Source: MJD’s blog post on “The Irish logarithm” (cites Wikipedia: Irish logarithm).
Apparently, Percy Ludgate (1883–1922) was an Irish amateur (was “Boy Copyist” in 1901, and “Commercial Clerk (Corn Merchant)” in 1911, later accountant), who in 1909—unaware of the work of Charles Babbage (1791–1871) and his analytical engine—designed a similar general-purpose (Turing-complete) computing machine.
As part of this machine, he needed to implement multiplication of one-digit numbers, and it appears that a two-dimensional lookup in a $10 \times 10$ table was hard in his design for some reason, so he instead came up with an idea that requires only looking up one-dimensional arrays. (Like Babbage, and like several early computers like the IBM 650, he was working in decimal—a multiplication table in binary is much simpler!) This is exactly what logarithms (invented by Napier in 1614) do: to compute the product of two numbers $a$ and $b$,
- First we look up $a$ and $b$ in a table of logarithms, to get their respective logarithms $\log a$ and $\log b$,
- We add these logarithms, getting the value $\log a + \log b = \log (ab)$.
- Then we look up this value in a table of anti-logarithms (for logarithms, we can reuse the same table, as it is sorted…) to get the value of the product $a \cdot b$.

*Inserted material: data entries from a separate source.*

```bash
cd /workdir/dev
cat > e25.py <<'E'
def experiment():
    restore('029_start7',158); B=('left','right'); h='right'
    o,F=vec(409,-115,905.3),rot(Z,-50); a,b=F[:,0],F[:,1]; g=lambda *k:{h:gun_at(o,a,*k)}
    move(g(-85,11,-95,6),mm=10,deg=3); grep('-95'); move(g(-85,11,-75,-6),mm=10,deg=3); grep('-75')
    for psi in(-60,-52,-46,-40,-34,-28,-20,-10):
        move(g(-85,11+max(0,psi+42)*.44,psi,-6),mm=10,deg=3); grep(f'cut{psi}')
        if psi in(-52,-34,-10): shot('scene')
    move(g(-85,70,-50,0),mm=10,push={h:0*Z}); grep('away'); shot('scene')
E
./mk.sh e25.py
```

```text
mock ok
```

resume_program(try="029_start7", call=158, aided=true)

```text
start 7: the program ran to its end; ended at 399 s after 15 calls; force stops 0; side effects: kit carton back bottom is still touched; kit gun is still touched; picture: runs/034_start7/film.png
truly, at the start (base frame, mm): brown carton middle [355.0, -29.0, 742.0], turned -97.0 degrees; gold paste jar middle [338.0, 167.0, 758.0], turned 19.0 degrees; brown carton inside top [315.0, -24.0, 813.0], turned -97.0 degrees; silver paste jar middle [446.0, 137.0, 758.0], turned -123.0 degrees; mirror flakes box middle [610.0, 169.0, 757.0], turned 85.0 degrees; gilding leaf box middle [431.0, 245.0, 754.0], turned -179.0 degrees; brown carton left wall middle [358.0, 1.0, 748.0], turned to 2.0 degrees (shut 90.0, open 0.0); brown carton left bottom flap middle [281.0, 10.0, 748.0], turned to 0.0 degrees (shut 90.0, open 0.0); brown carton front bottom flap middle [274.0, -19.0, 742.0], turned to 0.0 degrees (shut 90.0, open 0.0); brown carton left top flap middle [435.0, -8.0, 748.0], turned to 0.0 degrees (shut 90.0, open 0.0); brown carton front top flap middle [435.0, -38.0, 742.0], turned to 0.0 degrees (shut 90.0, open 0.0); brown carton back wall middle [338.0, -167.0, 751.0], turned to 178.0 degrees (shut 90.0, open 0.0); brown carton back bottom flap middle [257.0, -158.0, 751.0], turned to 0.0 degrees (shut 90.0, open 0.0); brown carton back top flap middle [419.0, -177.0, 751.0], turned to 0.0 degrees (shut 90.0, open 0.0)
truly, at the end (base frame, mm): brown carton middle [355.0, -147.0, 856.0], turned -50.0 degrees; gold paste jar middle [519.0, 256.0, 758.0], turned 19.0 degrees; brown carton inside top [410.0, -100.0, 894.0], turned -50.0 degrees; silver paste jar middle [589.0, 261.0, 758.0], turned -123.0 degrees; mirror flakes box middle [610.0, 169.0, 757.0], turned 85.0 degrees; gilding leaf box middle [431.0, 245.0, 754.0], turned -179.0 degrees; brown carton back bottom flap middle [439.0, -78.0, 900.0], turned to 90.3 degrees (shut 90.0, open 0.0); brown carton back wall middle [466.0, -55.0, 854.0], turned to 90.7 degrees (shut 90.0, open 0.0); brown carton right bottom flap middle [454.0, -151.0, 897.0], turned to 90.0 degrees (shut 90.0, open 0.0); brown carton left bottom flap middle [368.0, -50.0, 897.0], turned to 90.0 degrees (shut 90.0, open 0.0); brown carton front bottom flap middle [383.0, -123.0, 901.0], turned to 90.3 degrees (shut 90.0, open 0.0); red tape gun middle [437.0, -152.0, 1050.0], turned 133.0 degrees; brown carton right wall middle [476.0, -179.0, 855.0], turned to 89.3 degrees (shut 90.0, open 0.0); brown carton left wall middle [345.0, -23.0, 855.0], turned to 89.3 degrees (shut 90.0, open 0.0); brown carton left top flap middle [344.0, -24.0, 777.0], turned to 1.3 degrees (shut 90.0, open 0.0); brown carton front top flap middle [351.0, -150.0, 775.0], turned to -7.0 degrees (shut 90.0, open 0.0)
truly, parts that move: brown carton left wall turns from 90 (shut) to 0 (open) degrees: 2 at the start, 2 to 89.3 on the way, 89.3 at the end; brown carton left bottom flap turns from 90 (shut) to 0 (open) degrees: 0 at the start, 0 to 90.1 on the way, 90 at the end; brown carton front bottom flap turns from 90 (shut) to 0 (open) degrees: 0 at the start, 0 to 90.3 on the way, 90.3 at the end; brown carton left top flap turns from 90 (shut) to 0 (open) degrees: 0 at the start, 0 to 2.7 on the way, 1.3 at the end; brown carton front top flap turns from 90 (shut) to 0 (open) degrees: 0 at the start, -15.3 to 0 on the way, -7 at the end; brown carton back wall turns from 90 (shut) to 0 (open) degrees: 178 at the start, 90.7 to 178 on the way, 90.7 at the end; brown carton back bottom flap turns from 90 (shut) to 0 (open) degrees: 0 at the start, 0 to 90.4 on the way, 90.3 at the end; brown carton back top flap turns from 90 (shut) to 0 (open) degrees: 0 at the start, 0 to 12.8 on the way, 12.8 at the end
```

Ludgate could do something similar (he had mechanisms for adding and looking up a one-dimensional table), except not use logarithms exactly, as they would require fractional values rather than integers (and integer arithmetic is simpler). To be sure, he could have integer values if he would only need to multiply, say, powers of $2$: he could use the table:
1 2 4 8 16 32 64
0 1 2 3 4 5 6
with which to multiply, say, $4 \times 8$, he could look up for $4$ and $8$ in the top row the corresponding values in the bottom row ($2$ and $3$ in this case), add them (obtaining $5$), and look up $5$ in the inverse table, getting the correct value $32$. This is basically logarithms to base $2$ (see this old Usenet post quoted by MJD) but $\log_{2}3$ is no longer an integer (for example), so this idea cannot be used…
Or can it?
Could we make it work, for some appropriate values in the “logarithm” and “anti-logarithm” tables (even if they are not true logarithms)? Let’s say the “logarithm” table is some $f$—the table would only need to contain values $f(0), f(1), \dots f(9)$ as those are the only ones we will look up, though we could imagine the function $f$ having a larger domain. The “anti-logarithm” table would be basically the inverse of $f$ (say $g$), containing values for all products of two one-digit numbers, from $0$ to $81$. These should satisfy the property that $$a \times b = g(f(a) + f(b))$$or, assuming that $g$ is basically the inverse of $f$ (defined on a larger domain as mentioned), that simply $$f(a \times b) = f(a) + f(b)$$ for any $a, b$ in $[1 .. 9]$ (we’ll think about $0$ separately later).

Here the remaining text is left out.